Les changements de métabolites les plus notables concernaient le maltol et l’acide 4-coumarique. Le maltol a montré de solides performances diagnostiques, avec une capacité discriminante de 84 % et une spécificité de 74 % pour la rhinite allergique, et l'acide 4-coumarique a présenté un schéma similaire. L'analyse a identifié des corrélations clés spécifiques entre les bactéries et les métabolites, telles que Faecalibactérie et l'acide D-phényl lactique.
Dans l'ensemble, l'état de santé et la nutrition de l'hôte sont susceptibles d'influencer la protection ou la promotion des maladies en association avec ces changements microbiens. Par exemple, manger régulièrement trop peu de fibres pourrait être un facteur de risque de rhinite allergique si les taxons producteurs d’AGCC (qui se nourrissent de fibres fermentescibles dans l’intestin) étaient réduits, car cela minimiserait la résilience face à un tel changement.
Il est également possible que les métabolites microbiens intestinaux ne provoquent pas, mais exacerbent plutôt l’inflammation survenant dans le microbiome nasopharyngé, via la perte de facteurs immunorégulateurs dérivés de l’intestin.
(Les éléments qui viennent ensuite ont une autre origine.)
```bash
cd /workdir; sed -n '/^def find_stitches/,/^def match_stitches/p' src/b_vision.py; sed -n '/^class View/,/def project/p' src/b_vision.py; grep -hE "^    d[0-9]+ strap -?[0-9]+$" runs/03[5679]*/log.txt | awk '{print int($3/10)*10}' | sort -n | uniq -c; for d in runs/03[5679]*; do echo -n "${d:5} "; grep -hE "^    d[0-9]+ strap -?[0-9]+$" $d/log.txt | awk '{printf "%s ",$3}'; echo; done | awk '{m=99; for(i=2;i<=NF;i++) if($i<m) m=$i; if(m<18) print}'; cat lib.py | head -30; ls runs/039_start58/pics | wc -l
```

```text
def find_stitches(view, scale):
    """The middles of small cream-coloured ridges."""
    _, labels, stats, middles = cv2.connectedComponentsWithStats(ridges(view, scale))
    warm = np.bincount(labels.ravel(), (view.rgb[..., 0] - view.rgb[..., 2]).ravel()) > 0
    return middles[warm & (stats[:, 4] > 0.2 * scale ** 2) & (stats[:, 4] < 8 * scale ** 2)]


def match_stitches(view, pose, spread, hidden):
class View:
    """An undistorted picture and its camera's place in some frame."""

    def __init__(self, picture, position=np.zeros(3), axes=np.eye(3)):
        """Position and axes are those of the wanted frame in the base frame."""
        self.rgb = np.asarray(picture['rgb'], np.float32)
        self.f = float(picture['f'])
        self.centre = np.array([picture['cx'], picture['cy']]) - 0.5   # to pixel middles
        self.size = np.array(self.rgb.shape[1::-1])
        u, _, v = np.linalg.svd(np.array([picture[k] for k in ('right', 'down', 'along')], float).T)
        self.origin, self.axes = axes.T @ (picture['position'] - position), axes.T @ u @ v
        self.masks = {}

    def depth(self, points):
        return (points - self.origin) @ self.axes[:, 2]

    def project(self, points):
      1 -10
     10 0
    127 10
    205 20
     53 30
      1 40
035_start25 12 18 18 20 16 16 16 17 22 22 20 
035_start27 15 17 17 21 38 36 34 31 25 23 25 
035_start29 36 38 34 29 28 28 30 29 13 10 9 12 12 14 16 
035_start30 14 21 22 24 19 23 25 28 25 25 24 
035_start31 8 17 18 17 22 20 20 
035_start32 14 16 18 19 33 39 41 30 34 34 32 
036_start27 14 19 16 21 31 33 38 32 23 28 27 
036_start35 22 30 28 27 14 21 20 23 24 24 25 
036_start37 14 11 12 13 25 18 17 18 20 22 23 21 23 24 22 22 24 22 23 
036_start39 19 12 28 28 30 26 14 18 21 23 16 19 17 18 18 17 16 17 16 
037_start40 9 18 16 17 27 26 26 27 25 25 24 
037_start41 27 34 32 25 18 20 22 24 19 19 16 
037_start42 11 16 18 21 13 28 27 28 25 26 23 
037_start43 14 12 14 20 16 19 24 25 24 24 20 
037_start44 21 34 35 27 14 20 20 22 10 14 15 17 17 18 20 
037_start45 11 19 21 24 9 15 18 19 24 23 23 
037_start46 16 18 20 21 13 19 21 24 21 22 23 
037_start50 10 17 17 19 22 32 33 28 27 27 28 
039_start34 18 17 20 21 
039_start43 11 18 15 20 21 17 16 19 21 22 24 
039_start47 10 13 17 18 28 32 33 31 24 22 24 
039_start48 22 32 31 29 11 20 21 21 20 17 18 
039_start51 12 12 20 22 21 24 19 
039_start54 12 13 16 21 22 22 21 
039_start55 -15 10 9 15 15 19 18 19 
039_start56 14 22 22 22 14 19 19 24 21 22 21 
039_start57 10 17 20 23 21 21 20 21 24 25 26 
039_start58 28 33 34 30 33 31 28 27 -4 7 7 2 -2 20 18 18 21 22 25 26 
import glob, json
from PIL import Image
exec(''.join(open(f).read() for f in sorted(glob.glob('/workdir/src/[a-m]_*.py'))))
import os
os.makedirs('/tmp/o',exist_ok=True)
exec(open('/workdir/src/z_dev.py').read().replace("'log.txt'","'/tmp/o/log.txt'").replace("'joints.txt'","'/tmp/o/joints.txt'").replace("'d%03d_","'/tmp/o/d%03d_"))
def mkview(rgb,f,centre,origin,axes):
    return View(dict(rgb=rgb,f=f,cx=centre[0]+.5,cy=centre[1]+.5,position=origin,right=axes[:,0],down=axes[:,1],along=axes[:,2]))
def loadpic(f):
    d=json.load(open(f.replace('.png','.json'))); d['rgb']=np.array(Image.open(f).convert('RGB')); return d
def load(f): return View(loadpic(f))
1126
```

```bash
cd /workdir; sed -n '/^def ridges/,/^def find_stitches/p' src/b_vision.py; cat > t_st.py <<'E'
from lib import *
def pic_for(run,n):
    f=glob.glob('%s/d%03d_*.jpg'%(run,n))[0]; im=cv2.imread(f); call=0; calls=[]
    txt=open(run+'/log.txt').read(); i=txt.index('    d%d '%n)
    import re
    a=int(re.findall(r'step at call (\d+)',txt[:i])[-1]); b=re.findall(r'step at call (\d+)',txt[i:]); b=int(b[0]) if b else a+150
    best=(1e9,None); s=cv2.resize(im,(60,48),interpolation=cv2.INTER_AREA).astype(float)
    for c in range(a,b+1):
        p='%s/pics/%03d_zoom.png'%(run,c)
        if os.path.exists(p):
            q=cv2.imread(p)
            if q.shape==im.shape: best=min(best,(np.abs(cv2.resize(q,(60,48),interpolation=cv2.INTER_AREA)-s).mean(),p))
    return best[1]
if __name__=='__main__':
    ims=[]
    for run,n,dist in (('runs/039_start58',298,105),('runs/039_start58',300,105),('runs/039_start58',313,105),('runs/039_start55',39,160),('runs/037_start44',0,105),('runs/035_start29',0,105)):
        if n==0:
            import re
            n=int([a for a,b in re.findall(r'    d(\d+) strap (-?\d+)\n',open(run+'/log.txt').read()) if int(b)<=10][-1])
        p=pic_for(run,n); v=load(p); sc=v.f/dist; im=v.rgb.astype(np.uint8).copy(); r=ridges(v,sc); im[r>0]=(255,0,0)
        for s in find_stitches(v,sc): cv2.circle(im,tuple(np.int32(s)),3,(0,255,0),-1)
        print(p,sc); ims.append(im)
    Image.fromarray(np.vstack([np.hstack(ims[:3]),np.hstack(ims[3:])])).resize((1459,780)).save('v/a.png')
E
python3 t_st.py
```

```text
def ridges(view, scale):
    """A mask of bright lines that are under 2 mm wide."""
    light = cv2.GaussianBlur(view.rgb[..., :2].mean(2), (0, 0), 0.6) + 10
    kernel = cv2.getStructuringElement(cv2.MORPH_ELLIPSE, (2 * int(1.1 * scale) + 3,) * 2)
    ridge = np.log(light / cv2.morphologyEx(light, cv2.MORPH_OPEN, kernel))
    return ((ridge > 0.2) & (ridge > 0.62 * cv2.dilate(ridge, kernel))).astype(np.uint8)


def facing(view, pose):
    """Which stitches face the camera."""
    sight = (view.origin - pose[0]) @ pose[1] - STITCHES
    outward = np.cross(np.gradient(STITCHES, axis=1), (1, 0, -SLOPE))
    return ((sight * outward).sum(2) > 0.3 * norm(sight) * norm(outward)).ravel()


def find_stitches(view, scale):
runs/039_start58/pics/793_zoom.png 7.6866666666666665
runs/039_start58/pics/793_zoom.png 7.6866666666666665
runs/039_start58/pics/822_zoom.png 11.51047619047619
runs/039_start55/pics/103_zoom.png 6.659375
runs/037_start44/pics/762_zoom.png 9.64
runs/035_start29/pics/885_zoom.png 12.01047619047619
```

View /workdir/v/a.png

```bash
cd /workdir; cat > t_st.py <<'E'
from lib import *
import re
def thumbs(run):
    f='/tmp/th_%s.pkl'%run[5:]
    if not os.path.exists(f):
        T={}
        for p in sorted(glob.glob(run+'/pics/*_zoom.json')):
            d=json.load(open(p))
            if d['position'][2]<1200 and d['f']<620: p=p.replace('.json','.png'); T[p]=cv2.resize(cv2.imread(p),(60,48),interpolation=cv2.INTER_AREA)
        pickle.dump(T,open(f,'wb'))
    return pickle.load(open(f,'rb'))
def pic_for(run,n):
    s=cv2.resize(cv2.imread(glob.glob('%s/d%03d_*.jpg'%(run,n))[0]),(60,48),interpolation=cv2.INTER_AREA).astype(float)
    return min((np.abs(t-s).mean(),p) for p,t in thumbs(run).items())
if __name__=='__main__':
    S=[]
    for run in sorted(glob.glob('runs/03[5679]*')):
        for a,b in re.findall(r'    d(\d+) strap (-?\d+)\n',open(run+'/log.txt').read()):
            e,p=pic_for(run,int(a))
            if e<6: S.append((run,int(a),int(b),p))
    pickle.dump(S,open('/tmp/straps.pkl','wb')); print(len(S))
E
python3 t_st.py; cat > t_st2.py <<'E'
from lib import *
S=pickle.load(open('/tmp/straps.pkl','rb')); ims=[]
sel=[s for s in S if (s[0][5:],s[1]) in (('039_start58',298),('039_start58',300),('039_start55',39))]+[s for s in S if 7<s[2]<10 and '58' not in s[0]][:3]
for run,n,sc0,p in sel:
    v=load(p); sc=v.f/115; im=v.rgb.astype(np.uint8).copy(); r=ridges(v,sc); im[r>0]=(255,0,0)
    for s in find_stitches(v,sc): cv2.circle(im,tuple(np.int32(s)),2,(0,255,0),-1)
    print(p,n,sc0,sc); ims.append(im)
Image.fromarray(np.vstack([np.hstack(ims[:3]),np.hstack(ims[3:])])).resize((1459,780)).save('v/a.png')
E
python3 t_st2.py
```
Support pour l'axe intestin-nez
L’étude suggère que la rhinite allergique est corrélée à une dysbiose intestinale caractéristique et à un profil de métabolite microbien, indiquant une image unique de l’axe intestin-nez par rapport à celle qui se produit, par exemple, dans l’asthme. Les résultats soulignent le rôle joué par la dysbiose intestinale et les altérations qui en résultent dans les métabolites microbiens, tout en renforçant le fait que ces observations sont associatives plutôt que causales dans la perturbation de la tolérance immunitaire généralement atteinte par l'axe intestin-nez.
Ces informations soutiennent le potentiel de stratégies thérapeutiques ciblées sur le microbiote dans la gestion de la RA..
Cependant, des recherches supplémentaires sont nécessaires pour confirmer la nature causale de ces associations et les traduire dans un contexte cliniquement pertinent.